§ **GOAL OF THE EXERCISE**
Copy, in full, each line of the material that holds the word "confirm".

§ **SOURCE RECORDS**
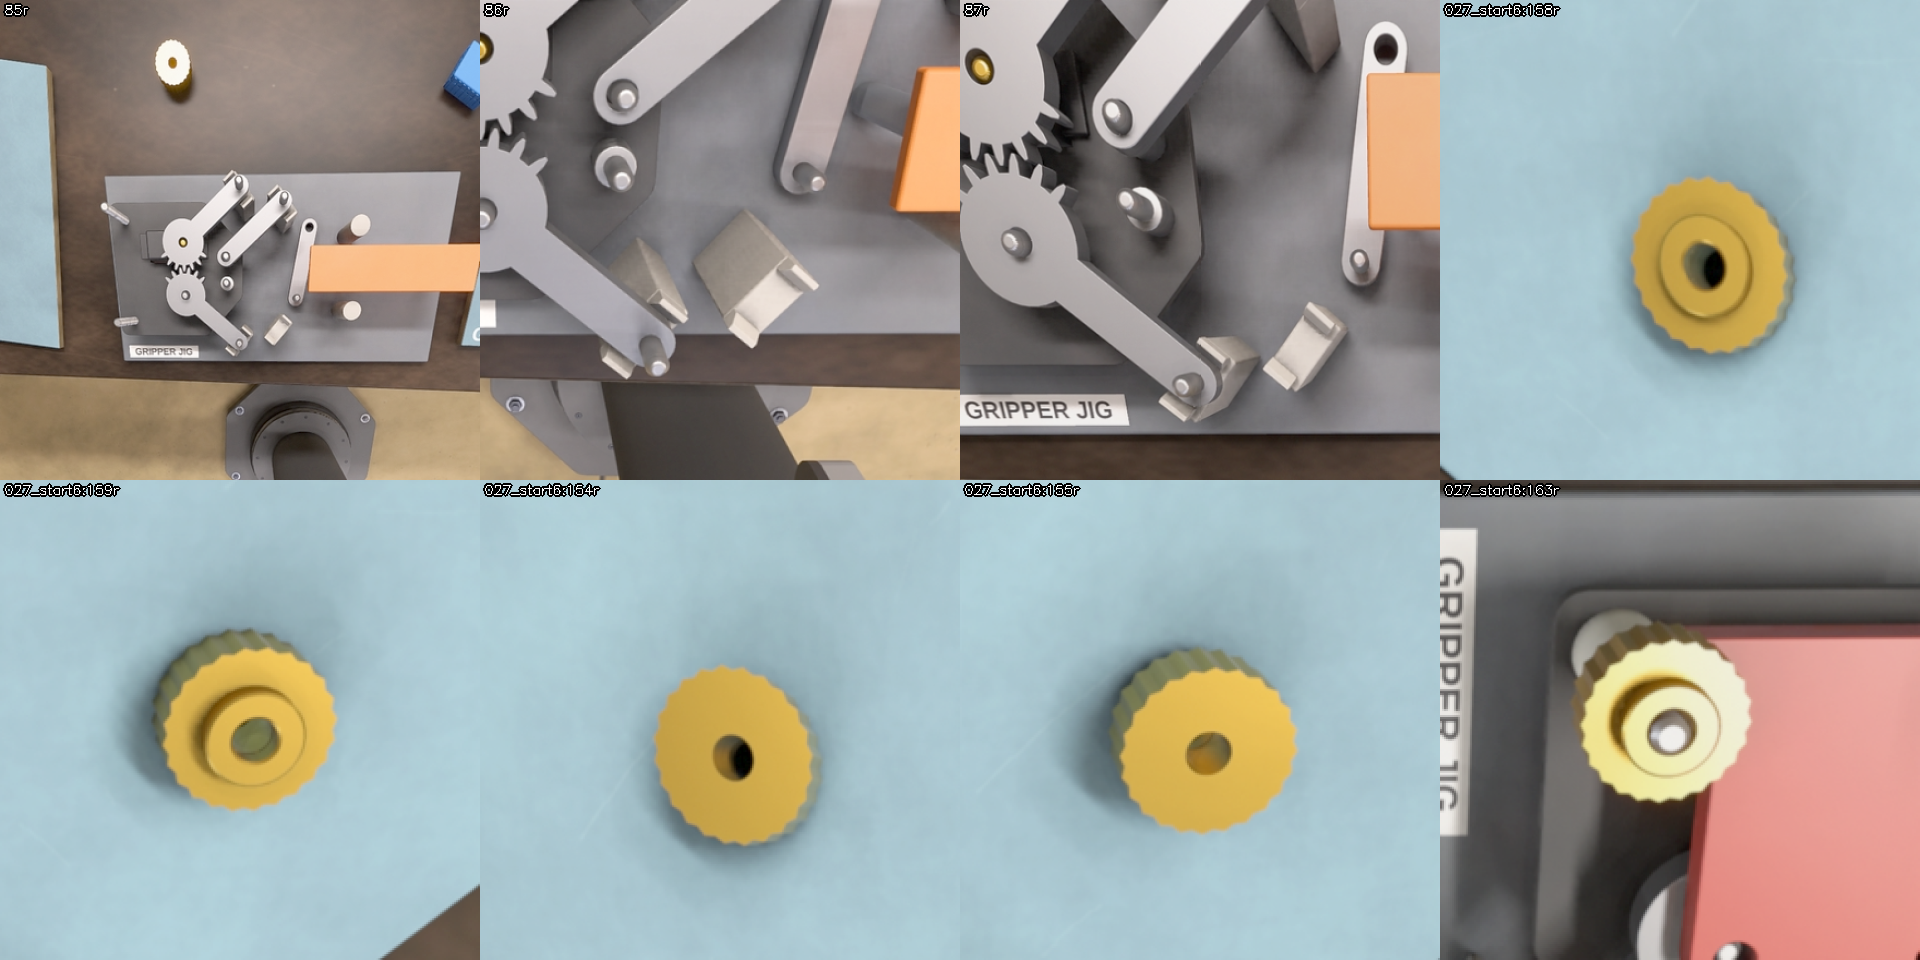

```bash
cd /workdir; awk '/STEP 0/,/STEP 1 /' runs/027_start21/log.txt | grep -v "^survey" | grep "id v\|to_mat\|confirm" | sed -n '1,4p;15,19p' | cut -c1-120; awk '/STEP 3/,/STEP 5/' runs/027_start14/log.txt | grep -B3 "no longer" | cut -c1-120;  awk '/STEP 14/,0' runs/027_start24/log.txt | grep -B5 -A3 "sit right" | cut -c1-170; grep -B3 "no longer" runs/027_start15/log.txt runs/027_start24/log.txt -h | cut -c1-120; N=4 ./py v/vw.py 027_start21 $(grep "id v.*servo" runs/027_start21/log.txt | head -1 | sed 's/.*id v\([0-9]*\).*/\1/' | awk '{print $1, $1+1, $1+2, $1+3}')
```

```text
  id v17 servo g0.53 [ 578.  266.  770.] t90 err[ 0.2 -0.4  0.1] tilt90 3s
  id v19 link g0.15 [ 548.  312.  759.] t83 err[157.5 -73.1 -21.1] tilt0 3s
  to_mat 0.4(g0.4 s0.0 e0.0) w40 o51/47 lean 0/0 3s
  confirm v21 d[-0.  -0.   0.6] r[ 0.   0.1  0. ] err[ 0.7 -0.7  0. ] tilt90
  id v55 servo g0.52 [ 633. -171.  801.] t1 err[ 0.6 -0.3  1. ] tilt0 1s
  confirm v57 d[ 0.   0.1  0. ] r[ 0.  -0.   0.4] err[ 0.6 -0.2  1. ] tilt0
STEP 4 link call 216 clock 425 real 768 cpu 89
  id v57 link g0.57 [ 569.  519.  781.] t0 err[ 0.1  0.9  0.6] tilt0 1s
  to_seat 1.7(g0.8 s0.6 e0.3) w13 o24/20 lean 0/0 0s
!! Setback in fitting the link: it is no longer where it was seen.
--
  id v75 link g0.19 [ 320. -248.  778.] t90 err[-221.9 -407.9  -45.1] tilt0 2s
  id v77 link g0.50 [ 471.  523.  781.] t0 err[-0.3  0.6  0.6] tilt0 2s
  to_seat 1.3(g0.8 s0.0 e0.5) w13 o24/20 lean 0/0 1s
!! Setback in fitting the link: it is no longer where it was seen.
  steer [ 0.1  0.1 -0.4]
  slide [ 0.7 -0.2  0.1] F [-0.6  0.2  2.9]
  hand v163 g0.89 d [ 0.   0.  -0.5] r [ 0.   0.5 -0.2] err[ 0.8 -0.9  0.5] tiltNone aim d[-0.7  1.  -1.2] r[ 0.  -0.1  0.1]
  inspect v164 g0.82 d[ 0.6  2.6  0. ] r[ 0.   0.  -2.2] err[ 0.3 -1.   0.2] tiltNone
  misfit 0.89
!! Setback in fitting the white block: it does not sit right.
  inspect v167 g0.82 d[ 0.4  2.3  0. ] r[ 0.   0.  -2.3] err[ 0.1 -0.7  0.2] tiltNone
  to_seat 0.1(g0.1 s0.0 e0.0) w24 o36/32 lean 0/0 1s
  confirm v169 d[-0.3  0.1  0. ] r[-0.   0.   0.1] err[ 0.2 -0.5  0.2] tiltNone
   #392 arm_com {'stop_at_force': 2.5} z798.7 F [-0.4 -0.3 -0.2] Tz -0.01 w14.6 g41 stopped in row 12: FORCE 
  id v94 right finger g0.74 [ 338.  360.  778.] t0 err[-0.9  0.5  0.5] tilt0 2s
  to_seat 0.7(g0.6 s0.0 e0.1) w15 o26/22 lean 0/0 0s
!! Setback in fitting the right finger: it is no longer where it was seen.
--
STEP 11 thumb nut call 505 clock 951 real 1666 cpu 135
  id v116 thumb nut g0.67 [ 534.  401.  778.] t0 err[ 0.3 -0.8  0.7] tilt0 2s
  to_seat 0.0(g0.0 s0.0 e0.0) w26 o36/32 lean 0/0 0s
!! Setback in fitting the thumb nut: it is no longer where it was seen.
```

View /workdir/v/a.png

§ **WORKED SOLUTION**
cd /workdir; awk '/STEP 0/,/STEP 1 /' runs/027_start21/log.txt | grep -v "^survey" | grep "id v\|to_mat\|confirm" | sed -n '1,4p;15,19p' | cut -c1-120; awk '/STEP 3/,/STEP 5/' runs/027_start14/log.txt | grep -B3 "no longer" | cut -c1-120;  awk '/STEP 14/,0' runs/027_start24/log.txt | grep -B5 -A3 "sit right" | cut -c1-170; grep -B3 "no longer" runs/027_start15/log.txt runs/027_start24/log.txt -h | cut -c1-120; N=4 ./py v/vw.py 027_start21 $(grep "id v.*servo" runs/027_start21/log.txt | head -1 | sed 's/.*id v\([0-9]*\).*/\1/' | awk '{print $1, $1+1, $1+2, $1+3}')
  confirm v21 d[-0.  -0.   0.6] r[ 0.   0.1  0. ] err[ 0.7 -0.7  0. ] tilt90
  confirm v57 d[ 0.   0.1  0. ] r[ 0.  -0.   0.4] err[ 0.6 -0.2  1. ] tilt0
  confirm v169 d[-0.3  0.1  0. ] r[-0.   0.   0.1] err[ 0.2 -0.5  0.2] tiltNone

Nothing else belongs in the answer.